24/01/2026
Souvent, la peur grossit là où rien n’a encore été fait.
Elle s’accumule dans la tête, se tord, se répète, jusqu’à prendre une forme floue mais envahissante. Plus tu la laisses tourner, plus elle devient lourde. Pas parce qu’elle est réelle, mais parce qu’elle n’a jamais été confrontée au réel.
Rester immobile lui donne de l’espace. Elle invente des scénarios, amplifie les risques, transforme l’inconnu en menace. À force de réfléchir sans agir, tout semble confus, dense, presque impossible à traverser. Alors tu attends. Tu analyses encore. Tu repousses un peu plus.
À l’inverse, le mouvement tranche. Un pas suffit souvent à faire tomber une grande partie du brouillard. Pas parce que tout devient simple, mais parce que l’action remet les choses à leur place.

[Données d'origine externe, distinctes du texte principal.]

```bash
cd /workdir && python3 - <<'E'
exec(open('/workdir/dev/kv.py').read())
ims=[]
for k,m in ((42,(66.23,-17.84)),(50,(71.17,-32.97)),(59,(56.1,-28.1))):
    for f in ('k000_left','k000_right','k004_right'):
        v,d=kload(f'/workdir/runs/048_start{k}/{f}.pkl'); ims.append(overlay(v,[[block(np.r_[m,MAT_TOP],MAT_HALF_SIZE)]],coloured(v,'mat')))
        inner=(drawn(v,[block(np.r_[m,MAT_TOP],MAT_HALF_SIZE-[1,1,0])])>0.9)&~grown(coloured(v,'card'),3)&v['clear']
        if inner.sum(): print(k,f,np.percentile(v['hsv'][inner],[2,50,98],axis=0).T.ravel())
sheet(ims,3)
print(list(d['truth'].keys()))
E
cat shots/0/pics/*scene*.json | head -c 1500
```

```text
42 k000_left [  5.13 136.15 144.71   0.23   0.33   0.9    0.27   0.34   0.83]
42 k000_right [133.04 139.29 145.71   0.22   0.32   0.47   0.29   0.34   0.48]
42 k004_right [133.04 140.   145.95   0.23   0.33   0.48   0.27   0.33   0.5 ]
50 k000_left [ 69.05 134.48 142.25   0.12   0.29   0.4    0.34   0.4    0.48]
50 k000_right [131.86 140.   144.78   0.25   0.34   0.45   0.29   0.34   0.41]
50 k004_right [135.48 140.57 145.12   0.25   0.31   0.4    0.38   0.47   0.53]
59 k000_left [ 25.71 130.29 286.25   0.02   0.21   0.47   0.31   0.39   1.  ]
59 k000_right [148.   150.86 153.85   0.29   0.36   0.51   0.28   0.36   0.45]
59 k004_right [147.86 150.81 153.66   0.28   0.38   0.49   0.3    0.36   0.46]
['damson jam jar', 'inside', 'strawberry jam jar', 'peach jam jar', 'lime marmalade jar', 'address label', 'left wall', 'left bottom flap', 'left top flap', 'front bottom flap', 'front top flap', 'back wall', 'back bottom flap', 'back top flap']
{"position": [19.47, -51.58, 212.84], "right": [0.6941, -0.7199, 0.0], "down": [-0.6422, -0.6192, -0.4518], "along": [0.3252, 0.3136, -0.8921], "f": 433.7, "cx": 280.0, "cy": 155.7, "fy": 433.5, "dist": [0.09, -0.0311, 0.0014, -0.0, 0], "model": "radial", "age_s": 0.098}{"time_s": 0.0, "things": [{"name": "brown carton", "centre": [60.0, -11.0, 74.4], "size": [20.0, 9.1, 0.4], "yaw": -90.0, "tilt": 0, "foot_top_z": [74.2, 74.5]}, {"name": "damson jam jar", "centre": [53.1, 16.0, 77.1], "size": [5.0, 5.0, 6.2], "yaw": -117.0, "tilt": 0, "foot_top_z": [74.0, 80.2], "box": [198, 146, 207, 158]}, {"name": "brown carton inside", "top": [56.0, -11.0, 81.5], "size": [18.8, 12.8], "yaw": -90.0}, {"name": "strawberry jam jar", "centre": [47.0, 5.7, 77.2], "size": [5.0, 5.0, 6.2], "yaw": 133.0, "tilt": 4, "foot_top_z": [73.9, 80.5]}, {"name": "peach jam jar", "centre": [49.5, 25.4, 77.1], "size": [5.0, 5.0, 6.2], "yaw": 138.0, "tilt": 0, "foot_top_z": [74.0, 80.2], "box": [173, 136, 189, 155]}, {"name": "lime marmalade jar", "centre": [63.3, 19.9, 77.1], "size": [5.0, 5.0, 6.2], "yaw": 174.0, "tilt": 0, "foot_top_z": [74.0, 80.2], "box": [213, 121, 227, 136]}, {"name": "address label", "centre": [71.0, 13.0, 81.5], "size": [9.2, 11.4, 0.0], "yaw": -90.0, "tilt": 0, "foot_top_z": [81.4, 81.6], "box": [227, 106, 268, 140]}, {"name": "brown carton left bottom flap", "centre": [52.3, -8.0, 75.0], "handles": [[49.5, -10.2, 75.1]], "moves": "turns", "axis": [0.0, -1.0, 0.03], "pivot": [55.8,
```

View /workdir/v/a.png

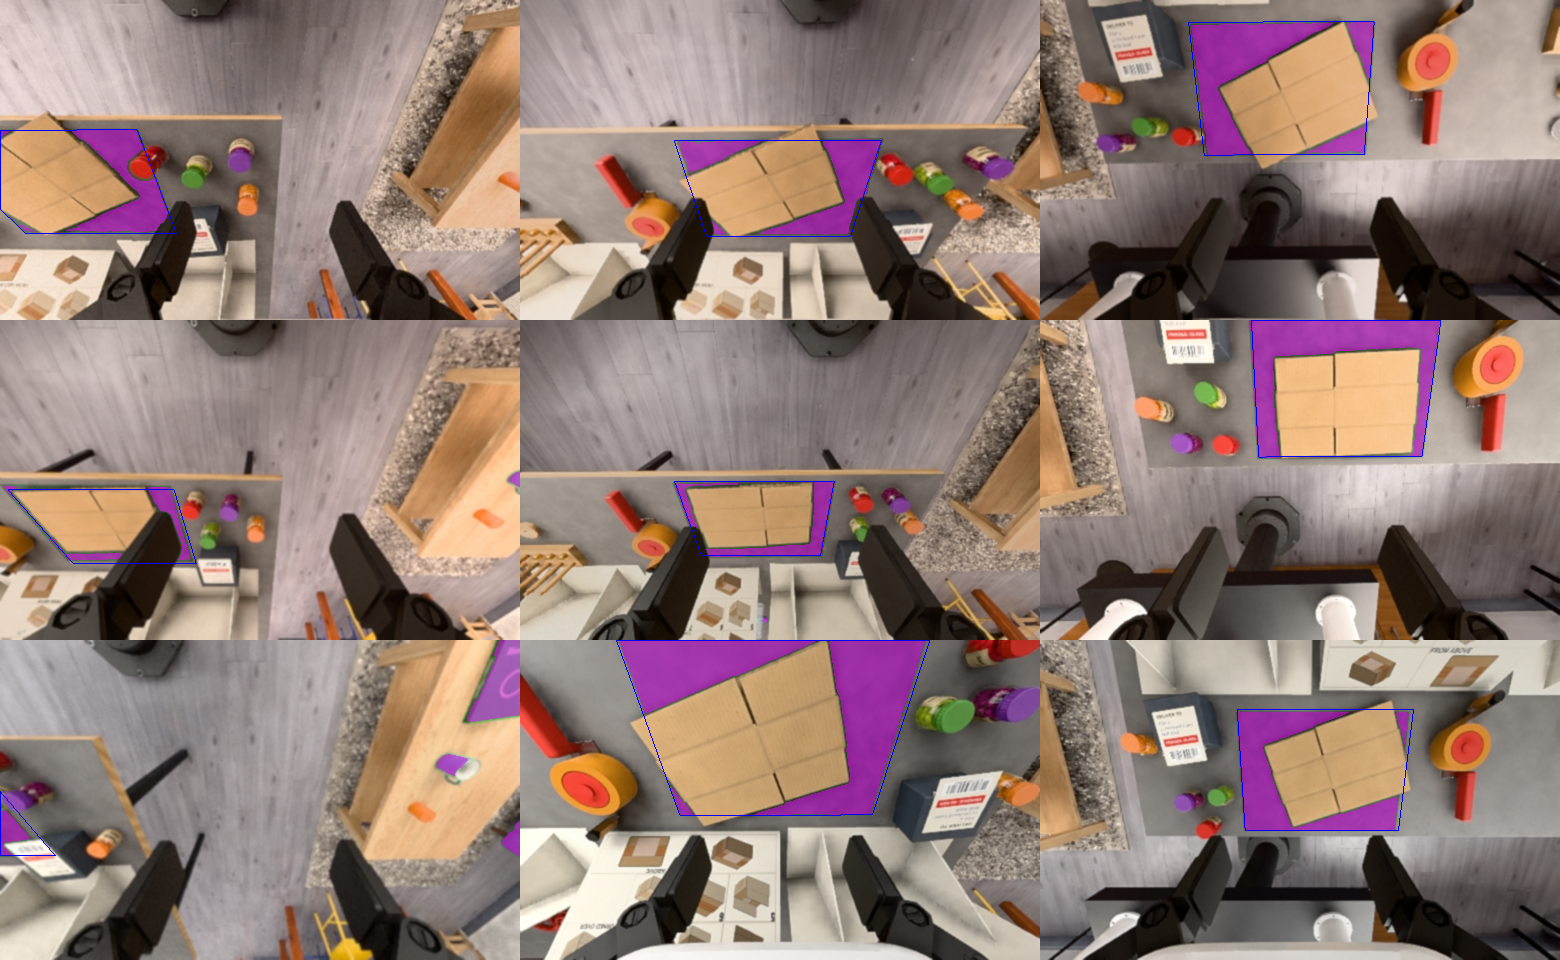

Ce qui paraissait énorme se révèle souvent fragile.
Ce qui semblait insurmontable retrouve des contours clairs.
Oser ne fait pas disparaître la peur. Ça la réduit à sa juste taille. Elle cesse d’occuper tout l’espace intérieur. Elle devient un élément parmi d’autres, et non plus un centre de gravité.
La différence ne se joue pas dans le courage spectaculaire. Elle se joue dans ce premier geste discret, presque banal, qui transforme un nœud intérieur en réalité tangible.
La peur ne rétrécit qu’au contact du réel.